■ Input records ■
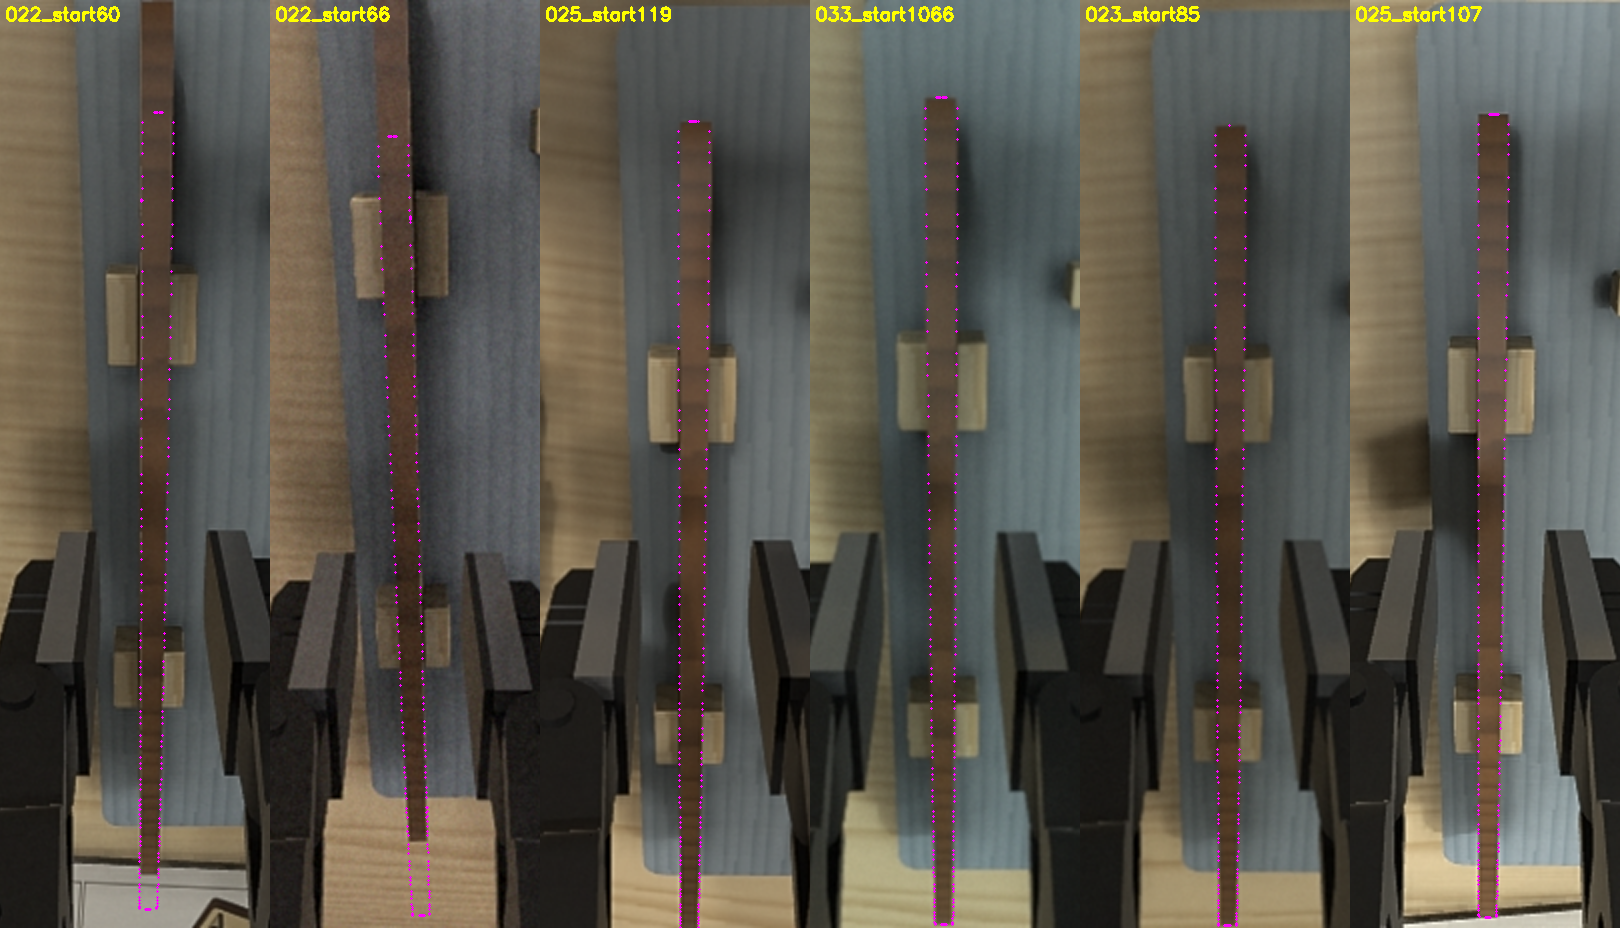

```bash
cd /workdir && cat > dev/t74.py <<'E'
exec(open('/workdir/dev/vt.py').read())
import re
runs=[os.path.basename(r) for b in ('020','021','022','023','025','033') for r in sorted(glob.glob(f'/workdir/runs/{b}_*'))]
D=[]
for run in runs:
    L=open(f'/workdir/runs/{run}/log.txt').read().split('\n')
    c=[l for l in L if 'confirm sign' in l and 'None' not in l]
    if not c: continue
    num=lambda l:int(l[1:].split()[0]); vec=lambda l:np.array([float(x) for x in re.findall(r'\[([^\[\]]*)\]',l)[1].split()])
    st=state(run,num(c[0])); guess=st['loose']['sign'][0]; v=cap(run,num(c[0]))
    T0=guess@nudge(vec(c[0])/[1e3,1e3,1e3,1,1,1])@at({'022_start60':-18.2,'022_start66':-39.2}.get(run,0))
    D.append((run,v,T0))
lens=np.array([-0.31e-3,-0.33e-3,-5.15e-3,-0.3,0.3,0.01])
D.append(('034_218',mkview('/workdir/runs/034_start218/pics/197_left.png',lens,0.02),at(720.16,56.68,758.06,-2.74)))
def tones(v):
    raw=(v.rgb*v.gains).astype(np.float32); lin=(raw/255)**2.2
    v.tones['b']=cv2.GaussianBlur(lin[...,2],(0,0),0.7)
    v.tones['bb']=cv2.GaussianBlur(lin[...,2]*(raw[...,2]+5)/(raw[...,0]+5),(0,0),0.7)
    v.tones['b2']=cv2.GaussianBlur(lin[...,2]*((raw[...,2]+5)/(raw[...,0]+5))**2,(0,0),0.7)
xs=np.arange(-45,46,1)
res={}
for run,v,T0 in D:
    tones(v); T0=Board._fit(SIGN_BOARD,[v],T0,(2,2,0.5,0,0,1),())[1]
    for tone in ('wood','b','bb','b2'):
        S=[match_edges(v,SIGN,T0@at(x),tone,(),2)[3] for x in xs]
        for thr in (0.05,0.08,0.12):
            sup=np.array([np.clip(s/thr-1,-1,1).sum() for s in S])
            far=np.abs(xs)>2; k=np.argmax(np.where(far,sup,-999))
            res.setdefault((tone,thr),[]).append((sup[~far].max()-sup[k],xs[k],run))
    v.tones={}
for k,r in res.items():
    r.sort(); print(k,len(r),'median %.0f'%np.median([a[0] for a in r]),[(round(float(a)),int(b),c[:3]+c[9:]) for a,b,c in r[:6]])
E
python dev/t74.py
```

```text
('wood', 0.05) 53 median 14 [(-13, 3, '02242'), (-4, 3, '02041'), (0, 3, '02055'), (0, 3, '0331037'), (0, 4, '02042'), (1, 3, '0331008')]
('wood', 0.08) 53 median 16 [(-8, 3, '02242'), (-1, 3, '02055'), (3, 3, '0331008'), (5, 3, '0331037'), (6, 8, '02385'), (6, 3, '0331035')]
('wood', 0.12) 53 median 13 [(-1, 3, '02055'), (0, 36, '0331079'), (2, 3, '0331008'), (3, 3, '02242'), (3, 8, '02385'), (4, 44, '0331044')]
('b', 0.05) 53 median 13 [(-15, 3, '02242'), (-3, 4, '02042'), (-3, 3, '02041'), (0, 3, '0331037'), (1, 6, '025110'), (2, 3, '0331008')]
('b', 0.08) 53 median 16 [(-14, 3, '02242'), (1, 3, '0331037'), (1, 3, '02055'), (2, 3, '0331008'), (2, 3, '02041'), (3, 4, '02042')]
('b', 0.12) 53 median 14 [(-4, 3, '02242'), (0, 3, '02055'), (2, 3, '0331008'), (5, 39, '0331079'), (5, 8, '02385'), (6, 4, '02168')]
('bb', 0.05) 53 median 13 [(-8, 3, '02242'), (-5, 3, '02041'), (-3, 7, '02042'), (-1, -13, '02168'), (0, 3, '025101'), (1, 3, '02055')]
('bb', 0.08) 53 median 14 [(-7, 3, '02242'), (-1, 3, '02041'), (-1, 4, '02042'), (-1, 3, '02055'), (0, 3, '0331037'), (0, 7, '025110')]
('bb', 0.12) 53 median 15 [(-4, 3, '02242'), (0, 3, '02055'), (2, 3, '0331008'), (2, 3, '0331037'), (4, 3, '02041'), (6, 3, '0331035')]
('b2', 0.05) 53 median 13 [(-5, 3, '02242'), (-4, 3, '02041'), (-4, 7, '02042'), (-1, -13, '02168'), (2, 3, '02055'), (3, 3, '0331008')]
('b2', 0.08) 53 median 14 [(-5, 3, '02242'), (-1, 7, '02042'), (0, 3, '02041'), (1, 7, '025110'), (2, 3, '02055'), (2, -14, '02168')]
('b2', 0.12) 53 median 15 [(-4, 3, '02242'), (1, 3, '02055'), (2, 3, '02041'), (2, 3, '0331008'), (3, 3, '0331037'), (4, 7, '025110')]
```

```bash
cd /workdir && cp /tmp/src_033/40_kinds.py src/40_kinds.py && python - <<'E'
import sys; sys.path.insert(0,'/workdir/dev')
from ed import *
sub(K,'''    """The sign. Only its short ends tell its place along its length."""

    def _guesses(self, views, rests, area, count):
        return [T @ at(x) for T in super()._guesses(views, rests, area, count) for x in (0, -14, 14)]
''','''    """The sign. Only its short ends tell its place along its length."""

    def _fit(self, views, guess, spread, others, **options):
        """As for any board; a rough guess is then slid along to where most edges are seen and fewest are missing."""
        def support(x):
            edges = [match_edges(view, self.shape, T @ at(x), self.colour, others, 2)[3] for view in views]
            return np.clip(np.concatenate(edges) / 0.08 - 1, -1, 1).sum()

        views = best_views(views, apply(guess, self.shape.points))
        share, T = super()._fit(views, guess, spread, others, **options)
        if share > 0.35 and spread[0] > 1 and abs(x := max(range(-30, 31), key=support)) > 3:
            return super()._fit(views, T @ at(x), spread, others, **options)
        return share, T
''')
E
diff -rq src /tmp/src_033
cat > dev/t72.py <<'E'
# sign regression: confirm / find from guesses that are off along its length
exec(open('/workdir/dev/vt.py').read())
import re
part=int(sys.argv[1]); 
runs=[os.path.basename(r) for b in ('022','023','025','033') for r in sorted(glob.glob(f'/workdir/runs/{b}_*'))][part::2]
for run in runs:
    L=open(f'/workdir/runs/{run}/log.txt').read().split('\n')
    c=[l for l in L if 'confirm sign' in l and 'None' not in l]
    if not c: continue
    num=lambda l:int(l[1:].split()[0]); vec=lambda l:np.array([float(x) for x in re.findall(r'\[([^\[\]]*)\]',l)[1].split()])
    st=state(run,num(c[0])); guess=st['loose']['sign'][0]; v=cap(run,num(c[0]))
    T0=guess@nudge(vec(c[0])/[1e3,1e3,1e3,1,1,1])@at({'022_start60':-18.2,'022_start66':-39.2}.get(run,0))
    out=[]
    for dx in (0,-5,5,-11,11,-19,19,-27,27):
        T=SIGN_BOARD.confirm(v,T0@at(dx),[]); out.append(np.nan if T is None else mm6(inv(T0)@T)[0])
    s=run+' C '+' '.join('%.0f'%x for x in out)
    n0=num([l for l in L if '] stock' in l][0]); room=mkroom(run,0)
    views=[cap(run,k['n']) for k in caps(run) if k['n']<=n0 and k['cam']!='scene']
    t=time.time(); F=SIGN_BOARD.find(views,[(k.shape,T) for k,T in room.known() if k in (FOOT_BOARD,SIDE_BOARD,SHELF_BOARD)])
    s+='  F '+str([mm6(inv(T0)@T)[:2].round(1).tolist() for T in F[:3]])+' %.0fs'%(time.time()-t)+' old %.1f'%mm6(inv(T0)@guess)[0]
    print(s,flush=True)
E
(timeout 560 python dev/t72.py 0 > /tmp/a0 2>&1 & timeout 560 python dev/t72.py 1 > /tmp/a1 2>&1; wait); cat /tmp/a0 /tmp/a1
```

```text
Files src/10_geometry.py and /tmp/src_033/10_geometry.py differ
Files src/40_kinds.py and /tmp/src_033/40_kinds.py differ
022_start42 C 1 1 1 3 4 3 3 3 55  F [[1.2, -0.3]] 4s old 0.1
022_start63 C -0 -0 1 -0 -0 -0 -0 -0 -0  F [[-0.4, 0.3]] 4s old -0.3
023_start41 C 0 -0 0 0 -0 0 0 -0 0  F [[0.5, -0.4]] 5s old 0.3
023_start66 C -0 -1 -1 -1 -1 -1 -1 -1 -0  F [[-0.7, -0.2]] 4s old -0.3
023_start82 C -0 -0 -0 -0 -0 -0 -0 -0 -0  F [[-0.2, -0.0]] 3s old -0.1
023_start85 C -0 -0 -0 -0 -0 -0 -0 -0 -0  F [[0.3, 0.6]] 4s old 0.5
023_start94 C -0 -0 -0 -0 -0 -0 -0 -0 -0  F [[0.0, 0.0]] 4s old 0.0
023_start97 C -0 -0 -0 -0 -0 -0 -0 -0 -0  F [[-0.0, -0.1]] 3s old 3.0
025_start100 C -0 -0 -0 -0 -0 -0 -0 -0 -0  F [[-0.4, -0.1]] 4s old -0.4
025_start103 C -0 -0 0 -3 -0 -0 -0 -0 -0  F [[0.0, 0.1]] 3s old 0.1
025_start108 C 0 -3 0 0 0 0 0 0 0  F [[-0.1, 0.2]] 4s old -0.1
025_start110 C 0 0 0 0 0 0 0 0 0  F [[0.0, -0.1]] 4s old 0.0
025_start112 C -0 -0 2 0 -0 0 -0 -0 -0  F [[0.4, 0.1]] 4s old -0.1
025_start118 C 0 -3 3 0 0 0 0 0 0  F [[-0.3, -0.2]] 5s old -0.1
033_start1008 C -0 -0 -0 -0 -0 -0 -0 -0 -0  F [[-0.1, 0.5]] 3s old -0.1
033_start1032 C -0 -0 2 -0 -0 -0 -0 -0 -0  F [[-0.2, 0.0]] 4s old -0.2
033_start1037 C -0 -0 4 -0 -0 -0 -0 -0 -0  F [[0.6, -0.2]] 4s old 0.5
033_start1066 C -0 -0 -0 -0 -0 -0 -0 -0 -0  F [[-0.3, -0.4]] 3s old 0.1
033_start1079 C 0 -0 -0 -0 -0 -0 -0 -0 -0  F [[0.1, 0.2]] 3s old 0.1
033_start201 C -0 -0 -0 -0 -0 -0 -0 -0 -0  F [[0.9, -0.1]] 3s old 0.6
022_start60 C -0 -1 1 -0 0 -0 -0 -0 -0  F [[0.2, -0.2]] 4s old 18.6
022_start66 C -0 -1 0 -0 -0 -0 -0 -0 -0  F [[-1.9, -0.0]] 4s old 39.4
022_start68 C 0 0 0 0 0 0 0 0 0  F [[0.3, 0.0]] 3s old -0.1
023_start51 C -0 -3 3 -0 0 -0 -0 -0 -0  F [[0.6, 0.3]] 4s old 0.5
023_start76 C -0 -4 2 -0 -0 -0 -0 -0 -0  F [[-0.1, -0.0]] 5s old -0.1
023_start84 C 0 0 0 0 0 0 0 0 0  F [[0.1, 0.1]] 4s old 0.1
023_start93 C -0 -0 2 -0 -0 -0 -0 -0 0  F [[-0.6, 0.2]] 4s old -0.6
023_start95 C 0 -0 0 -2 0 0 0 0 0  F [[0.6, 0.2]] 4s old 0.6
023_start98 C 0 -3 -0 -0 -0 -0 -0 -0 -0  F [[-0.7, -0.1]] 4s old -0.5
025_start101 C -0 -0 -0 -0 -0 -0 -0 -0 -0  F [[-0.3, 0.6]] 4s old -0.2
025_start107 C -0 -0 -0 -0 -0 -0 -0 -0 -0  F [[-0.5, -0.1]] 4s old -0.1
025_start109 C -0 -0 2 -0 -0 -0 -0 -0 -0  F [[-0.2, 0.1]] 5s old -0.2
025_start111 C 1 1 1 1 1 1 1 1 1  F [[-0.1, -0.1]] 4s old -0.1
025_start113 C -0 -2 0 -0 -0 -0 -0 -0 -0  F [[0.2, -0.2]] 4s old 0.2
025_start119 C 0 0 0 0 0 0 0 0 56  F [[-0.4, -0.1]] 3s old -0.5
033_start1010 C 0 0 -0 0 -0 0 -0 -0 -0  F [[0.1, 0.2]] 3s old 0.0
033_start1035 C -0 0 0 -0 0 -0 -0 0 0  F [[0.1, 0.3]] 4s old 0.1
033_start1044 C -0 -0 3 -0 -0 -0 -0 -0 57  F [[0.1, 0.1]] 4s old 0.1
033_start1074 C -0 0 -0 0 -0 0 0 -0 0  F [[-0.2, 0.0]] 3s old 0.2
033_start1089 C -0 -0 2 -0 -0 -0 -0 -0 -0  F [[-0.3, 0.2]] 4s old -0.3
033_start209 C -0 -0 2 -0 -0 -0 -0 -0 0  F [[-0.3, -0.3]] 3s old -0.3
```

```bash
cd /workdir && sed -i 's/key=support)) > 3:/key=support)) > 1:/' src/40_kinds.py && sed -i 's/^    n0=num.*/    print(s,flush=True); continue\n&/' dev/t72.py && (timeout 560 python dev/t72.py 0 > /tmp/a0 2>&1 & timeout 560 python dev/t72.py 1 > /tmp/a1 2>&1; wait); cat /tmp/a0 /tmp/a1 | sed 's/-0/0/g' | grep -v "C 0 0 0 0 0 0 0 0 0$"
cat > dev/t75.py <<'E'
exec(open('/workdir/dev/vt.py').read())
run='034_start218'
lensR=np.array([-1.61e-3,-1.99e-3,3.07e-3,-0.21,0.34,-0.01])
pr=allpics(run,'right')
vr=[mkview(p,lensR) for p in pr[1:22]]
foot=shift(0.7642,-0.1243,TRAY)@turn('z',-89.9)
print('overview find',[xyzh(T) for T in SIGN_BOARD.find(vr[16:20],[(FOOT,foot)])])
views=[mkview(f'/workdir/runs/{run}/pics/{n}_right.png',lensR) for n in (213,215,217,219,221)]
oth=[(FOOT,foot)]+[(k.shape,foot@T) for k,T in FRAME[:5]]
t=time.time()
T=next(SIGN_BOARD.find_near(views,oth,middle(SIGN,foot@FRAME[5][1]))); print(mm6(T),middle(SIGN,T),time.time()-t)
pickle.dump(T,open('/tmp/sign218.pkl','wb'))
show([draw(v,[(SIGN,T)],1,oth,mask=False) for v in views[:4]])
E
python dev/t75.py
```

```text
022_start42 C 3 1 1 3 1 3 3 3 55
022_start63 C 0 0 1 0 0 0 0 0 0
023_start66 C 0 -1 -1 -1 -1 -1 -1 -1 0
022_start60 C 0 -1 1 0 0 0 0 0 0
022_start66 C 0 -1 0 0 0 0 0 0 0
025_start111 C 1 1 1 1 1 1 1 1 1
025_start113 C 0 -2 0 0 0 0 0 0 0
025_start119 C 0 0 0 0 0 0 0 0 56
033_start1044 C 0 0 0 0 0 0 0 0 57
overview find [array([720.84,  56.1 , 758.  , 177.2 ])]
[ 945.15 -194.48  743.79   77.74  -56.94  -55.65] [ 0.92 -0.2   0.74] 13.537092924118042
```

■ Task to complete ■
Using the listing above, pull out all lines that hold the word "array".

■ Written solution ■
    num=lambda l:int(l[1:].split()[0]); vec=lambda l:np.array([float(x) for x in re.findall(r'\[([^\[\]]*)\]',l)[1].split()])
lens=np.array([-0.31e-3,-0.33e-3,-5.15e-3,-0.3,0.3,0.01])
            sup=np.array([np.clip(s/thr-1,-1,1).sum() for s in S])
    num=lambda l:int(l[1:].split()[0]); vec=lambda l:np.array([float(x) for x in re.findall(r'\[([^\[\]]*)\]',l)[1].split()])
lensR=np.array([-1.61e-3,-1.99e-3,3.07e-3,-0.21,0.34,-0.01])
overview find [array([720.84,  56.1 , 758.  , 177.2 ])]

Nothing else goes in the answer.